2. The particle uniform mixing device for a smart pre-coated membrane fine filtration system according to claim 1, characterized in that: The filter body also includes a filter element, in which a filtration module is provided. The filtration module is used to carry the pre-coated membrane and divides the filter element into two parts. Several pairs of monitoring points are preset in the filter element, with two monitoring points in each pair located in the two parts of the filter element respectively. The control module is electrically connected to a differential pressure detection module, which is used to monitor the pressure difference between the two points in each pair of monitoring points and upload several differential pressure data to the control module. The control module determines whether the variance of the several differential pressure data exceeds a threshold. When the determination result is yes, the control module increases the power of the cyclone generator.

3. The particle uniform mixing device for a smart pre-coated membrane fine filtration system according to claim 2, characterized in that: Several differential pressure detection modules are used to monitor the differential pressure ΔP between two points in several pairs of monitoring points, and upload several differential pressure data ΔPn to the control module. The control module calculates the variance F of the several differential pressure data. ΔPn The power P of the cyclone generator and the magnitude of the cyclone angle a are controlled, where (P / P0)×(a / a0)=A×A1, A1=F ΔPn / F ΔPn 0, F ΔPn 0 represents the pre-entered variance threshold.

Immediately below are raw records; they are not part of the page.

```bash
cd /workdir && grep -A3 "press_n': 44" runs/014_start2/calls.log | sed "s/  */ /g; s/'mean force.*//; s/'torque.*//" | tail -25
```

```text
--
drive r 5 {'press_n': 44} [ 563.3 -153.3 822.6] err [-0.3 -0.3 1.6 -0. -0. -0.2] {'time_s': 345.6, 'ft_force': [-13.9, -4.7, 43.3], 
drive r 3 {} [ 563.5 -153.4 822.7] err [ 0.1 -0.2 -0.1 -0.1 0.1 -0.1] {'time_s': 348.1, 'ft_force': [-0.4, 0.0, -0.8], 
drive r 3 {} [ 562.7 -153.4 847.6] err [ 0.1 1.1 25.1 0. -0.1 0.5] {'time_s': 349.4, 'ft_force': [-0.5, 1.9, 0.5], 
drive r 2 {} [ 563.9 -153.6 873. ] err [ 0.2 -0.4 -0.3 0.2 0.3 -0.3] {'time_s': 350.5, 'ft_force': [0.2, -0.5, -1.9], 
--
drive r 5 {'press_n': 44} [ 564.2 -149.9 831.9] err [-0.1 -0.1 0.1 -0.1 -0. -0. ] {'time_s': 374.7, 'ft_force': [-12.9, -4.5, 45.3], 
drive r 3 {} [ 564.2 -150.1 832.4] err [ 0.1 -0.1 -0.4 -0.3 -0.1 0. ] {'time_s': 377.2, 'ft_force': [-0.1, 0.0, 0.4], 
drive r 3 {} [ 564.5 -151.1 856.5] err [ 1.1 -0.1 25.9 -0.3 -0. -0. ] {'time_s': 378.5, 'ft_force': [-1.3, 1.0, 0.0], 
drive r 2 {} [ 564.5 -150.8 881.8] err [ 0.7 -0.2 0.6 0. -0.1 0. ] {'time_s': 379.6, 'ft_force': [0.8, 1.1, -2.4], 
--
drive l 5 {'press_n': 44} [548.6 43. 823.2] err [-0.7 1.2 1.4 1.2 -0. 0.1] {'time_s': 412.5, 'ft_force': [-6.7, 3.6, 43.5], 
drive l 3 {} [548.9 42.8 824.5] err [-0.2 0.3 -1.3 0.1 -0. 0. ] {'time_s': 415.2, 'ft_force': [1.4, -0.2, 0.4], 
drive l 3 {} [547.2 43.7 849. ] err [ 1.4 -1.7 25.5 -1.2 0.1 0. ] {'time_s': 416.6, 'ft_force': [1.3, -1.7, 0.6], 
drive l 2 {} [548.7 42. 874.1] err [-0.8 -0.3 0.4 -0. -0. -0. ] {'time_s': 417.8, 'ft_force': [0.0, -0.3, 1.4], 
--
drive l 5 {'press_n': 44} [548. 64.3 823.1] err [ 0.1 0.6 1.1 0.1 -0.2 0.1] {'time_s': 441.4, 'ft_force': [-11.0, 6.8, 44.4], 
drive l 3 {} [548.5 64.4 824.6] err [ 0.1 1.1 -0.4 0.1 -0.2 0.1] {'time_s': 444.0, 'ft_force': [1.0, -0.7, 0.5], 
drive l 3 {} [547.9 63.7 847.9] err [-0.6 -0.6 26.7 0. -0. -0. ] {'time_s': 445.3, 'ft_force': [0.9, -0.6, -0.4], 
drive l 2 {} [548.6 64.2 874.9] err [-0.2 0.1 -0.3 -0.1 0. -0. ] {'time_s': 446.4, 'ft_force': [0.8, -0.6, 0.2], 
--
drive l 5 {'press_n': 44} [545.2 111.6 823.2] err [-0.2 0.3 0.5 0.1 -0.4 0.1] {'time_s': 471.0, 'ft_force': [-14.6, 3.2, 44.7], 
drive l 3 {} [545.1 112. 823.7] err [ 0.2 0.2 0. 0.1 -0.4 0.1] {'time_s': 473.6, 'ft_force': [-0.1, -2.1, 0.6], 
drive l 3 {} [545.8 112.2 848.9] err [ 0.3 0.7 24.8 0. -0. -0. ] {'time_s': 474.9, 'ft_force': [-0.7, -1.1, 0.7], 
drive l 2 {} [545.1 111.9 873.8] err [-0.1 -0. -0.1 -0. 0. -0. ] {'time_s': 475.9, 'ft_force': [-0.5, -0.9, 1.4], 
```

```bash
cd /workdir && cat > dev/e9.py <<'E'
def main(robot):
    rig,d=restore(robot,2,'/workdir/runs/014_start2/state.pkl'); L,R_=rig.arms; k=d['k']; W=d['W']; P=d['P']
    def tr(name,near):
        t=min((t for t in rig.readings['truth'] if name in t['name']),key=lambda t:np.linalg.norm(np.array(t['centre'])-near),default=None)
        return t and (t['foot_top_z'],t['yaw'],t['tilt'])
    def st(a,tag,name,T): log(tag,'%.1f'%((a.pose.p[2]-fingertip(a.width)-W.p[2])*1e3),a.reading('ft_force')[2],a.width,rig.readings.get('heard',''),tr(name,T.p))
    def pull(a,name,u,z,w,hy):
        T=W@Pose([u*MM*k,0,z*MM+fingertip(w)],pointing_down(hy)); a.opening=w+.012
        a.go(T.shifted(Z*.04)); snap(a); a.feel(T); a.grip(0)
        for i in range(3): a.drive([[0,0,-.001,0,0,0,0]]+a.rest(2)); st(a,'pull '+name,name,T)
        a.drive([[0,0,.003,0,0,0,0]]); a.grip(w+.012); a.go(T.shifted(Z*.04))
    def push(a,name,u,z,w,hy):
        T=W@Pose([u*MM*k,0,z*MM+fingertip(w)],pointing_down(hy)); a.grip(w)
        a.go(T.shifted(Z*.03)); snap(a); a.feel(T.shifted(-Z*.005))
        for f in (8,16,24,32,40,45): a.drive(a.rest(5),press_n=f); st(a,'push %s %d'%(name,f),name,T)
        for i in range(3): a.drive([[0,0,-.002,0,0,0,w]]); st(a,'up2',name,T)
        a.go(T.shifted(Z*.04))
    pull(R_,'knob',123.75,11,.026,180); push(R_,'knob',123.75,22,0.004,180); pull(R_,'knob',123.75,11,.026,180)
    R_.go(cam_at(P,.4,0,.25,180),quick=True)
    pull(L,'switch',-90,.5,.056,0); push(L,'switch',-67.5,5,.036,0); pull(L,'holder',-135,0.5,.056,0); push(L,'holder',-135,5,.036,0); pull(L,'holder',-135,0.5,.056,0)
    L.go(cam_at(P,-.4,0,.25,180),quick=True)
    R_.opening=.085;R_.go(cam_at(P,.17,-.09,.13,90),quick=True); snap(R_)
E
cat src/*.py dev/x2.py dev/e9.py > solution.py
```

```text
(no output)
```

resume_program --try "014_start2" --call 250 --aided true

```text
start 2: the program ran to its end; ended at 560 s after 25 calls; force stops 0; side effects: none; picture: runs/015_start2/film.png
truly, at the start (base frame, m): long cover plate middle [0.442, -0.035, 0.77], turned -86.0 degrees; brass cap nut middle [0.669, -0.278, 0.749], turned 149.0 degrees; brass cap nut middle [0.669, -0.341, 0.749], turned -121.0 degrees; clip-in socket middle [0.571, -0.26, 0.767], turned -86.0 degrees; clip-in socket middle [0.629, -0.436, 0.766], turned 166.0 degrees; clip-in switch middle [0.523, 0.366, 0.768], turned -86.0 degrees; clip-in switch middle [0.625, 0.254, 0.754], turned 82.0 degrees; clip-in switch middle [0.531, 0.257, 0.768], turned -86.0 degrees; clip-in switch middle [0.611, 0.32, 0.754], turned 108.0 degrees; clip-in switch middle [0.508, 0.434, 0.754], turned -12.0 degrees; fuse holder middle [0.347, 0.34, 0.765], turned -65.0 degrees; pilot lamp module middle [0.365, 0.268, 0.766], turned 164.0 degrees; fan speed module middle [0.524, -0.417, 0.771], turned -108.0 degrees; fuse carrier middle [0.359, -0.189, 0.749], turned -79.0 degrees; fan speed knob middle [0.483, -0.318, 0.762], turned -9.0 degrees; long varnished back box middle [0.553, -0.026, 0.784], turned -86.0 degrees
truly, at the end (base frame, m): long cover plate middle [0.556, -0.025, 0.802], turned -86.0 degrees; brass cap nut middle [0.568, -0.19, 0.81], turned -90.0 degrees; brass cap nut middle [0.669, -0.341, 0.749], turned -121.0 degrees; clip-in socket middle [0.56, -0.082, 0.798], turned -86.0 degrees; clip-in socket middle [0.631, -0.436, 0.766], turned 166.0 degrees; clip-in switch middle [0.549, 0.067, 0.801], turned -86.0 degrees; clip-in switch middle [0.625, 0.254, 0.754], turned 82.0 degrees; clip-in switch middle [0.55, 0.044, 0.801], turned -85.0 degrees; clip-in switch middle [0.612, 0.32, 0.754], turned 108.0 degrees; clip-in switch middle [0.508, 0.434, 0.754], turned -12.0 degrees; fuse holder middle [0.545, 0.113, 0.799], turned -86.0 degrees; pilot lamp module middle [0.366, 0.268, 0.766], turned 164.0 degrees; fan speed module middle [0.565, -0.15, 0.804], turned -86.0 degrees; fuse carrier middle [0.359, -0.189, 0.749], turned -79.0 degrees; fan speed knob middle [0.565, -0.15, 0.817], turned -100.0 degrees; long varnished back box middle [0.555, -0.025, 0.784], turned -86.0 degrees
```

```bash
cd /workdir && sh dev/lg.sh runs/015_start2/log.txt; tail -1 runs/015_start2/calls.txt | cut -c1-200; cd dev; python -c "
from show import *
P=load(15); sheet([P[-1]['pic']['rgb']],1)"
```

4. A control method for a particle uniform mixing device in a smart pre-coated membrane fine filtration system, applicable to the particle uniform mixing device in any one of claims 2-3, comprising the following steps: Step 1: Connect the addition tank to the valve water circuit, so that the addition tank is connected in parallel with the water inlet channel through the inlet pipe and the outlet pipe via the valve; Step 2: Make the water inlet pipe of the addition tank form a certain angle inside the addition tank to create a swirling flow inside the addition tank.